What’s something most people would find surprising about working at this company?
First of all, the design and production of soap is actually incredibly interesting—much more interesting than I ever anticipated it could be. But I think that’s really a testament to how we do it at Method, which has surprised me most. We’re a concentrated, cross-functional group of team players who are making lasting impacts.
Challenging the status quo of soap and the business in general is empowering, and it impassions my colleagues to create clean and attractive products, collaborate creatively, and handle business and growth in a sustainable and socially focused approach. The passion and integrity that makes Method what it is would probably catch many people off guard, but it has certainly introduced me to the success and pride that can come from working for a company with such defined values.
What’s your favorite part so far about working at Method?

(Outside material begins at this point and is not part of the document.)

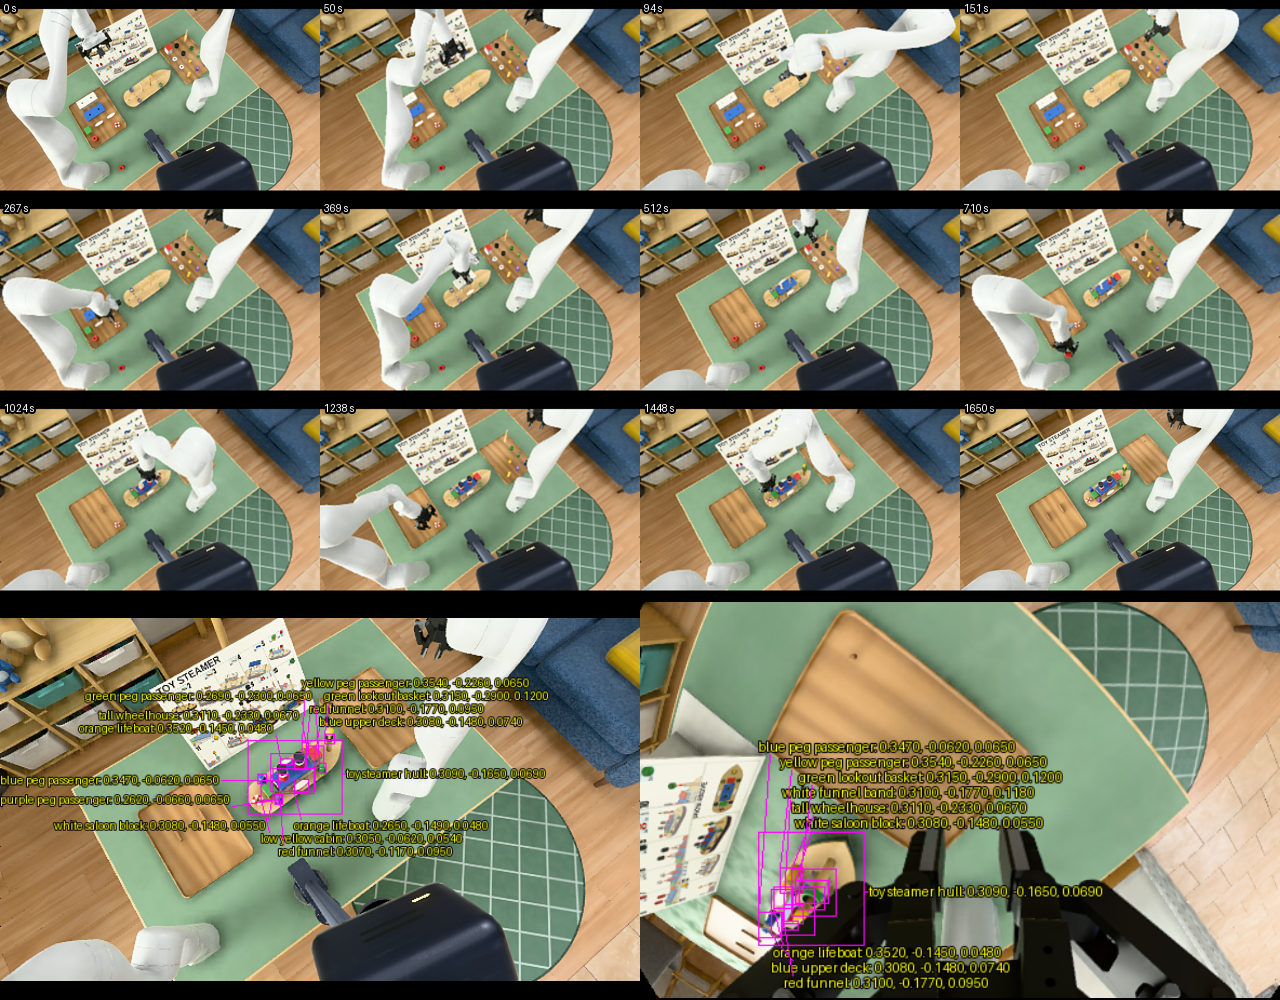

I suppose most small- to medium-sized companies have all-staff meetings, but upon entering the office each Monday morning, everyone in our office gathers for the weekly “huddle.” It’s modeled after the sideline, all-in, touch-base-and-motivate themes of an actual sports huddle: We sit, squat, and stand in our sunlit lobby and meet to summarize, introduce, celebrate, and announce. A town-hall vibe inspires everyone to speak, and values-related YouTube videos keep it weird.
Last week, following a crown-bearing and rap music-inspired employee of the month ceremony, projections for the quarter were reported, and then someone got up and ate spaghetti with a drill to offer a creative solution to our missing fork problem. Turns out Monday mornings aren’t so bad, after all.
Learn More About Working at Method
Is there anything from The Muse that helped you out in your job hunt?
The transition from college, a fairly predictable and semester-paced lifestyle, into “real life” was overwhelming, to say the least, but I found a sense of solidarity in online platforms that helped to alleviate the uncertainty and unsettledness. Talking through next steps with friends was helpful, but finding useful tools online (such as The Muse) helped to better illustrate and introduce to opportunities such as positions at Method. The job hunt became less intimidating and more tangible.
Is there anything you did during your application process that helped you stand out and land the job?
I’d like to think that I was honest and asked good questions, but I believe it’s what Method does at the end of the interview process for every candidate that allowed me to succeed: They ask you to present a response to the question, “How will you keep Method weird?” The potential hires perform what they’ve prepared for a team of current employees, and presentations have ranged from painting tutorials to comically-hosted game shows. For mine, I dumped a bag of costumes on the conference table for everyone to wear, played a blues-y, soulful tune, and got the room dancing. I got to be myself, and I got the job.
What advice would you have for someone who wants a job like yours or who is stuck in a difficult job hunt right now?
Ask questions always, but not necessarily ones with yes or no answers. Instead, ask open-ended questions, as they can inspire more informative and engaging conversations. By digging deeper into the way a person or a company is doing things and why they are doing it that way, you can begin to paint a picture of an opportunity and how you may be able to factor into it.
If that picture looks intriguing, or beautiful, or attractively chaotic, you’ve got a lead. My ability to articulate my feelings about Method’s business model and how I believed I could fit into the family of people who bring it to life landed me a job, and a great one at that.